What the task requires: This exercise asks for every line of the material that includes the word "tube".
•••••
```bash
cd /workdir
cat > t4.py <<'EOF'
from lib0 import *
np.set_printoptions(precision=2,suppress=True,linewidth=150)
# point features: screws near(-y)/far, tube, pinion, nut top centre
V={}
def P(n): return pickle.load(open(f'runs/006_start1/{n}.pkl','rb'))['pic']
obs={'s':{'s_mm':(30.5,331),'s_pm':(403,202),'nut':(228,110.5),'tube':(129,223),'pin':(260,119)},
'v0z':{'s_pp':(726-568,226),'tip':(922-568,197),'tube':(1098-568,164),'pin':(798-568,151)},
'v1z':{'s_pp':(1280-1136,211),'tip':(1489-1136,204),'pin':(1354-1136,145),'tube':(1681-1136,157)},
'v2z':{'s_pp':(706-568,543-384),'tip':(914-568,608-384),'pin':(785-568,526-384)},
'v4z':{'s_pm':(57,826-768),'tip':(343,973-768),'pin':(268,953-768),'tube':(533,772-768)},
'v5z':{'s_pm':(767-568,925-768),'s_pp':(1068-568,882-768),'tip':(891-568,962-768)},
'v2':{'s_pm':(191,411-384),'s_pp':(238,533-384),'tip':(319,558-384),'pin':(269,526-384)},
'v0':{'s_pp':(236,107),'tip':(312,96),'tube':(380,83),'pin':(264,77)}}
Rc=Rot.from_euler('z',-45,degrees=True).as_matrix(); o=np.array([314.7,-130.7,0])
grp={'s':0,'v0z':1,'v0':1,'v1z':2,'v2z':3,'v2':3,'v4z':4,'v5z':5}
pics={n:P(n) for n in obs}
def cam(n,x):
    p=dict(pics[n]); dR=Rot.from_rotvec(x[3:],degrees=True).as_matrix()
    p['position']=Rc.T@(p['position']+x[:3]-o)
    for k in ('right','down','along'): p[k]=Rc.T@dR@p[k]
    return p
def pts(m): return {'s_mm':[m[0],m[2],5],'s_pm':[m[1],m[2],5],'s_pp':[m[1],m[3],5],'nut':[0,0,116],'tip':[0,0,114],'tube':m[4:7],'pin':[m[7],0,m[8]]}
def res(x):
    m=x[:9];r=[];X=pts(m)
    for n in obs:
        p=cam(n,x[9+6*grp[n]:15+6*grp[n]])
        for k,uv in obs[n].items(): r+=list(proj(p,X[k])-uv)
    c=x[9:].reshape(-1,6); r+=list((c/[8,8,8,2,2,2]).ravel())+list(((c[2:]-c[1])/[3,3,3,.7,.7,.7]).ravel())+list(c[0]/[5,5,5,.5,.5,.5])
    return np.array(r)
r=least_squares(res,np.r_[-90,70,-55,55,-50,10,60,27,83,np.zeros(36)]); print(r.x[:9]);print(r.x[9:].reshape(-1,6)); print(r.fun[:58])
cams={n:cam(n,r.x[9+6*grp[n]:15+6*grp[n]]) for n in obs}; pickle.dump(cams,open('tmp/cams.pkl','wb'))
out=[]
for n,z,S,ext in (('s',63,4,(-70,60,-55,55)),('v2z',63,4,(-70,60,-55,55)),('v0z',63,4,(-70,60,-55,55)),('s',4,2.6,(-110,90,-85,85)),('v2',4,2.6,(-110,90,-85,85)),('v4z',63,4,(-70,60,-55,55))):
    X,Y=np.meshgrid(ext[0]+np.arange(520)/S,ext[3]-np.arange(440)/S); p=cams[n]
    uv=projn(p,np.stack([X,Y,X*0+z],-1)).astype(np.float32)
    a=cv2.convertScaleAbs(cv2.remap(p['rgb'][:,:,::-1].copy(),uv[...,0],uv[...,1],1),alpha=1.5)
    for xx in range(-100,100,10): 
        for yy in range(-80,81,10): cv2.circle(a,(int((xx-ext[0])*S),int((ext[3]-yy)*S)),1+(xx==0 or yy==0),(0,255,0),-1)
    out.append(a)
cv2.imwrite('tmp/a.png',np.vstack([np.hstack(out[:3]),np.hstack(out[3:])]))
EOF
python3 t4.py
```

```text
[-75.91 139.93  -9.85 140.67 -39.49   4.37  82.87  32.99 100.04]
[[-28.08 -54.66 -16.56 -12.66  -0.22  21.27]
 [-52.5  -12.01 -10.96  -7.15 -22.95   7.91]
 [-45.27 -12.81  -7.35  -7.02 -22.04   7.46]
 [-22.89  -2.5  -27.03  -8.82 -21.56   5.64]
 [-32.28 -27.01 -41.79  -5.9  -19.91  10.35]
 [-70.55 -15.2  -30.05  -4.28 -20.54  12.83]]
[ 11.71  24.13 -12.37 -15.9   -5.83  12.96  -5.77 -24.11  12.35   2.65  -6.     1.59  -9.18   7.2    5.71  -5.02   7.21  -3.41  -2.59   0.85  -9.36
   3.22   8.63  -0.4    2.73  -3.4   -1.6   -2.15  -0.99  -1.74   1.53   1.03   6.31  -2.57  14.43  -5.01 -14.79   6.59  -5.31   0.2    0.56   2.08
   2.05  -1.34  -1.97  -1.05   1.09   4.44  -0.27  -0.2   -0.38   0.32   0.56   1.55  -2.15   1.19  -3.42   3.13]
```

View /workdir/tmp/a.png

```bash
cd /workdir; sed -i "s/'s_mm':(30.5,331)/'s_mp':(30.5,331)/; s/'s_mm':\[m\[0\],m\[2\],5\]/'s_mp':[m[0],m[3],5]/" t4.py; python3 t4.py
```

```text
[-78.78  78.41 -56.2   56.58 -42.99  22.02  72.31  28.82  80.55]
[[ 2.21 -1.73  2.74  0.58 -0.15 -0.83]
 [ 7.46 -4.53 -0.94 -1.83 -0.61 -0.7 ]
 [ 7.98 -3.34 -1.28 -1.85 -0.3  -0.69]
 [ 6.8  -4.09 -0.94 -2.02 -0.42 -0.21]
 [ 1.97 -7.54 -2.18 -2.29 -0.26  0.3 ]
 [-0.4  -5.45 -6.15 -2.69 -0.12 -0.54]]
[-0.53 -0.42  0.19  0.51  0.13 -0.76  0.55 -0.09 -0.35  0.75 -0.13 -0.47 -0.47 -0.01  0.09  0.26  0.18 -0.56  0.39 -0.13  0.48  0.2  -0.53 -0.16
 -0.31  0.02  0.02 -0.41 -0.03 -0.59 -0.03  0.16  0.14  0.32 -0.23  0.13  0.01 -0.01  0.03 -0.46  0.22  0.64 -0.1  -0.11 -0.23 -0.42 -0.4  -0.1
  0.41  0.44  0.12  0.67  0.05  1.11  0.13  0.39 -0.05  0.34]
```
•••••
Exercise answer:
# point features: screws near(-y)/far, tube, pinion, nut top centre
obs={'s':{'s_mm':(30.5,331),'s_pm':(403,202),'nut':(228,110.5),'tube':(129,223),'pin':(260,119)},
'v0z':{'s_pp':(726-568,226),'tip':(922-568,197),'tube':(1098-568,164),'pin':(798-568,151)},
'v1z':{'s_pp':(1280-1136,211),'tip':(1489-1136,204),'pin':(1354-1136,145),'tube':(1681-1136,157)},
'v4z':{'s_pm':(57,826-768),'tip':(343,973-768),'pin':(268,953-768),'tube':(533,772-768)},
'v0':{'s_pp':(236,107),'tip':(312,96),'tube':(380,83),'pin':(264,77)}}
def pts(m): return {'s_mm':[m[0],m[2],5],'s_pm':[m[1],m[2],5],'s_pp':[m[1],m[3],5],'nut':[0,0,116],'tip':[0,0,114],'tube':m[4:7],'pin':[m[7],0,m[8]]}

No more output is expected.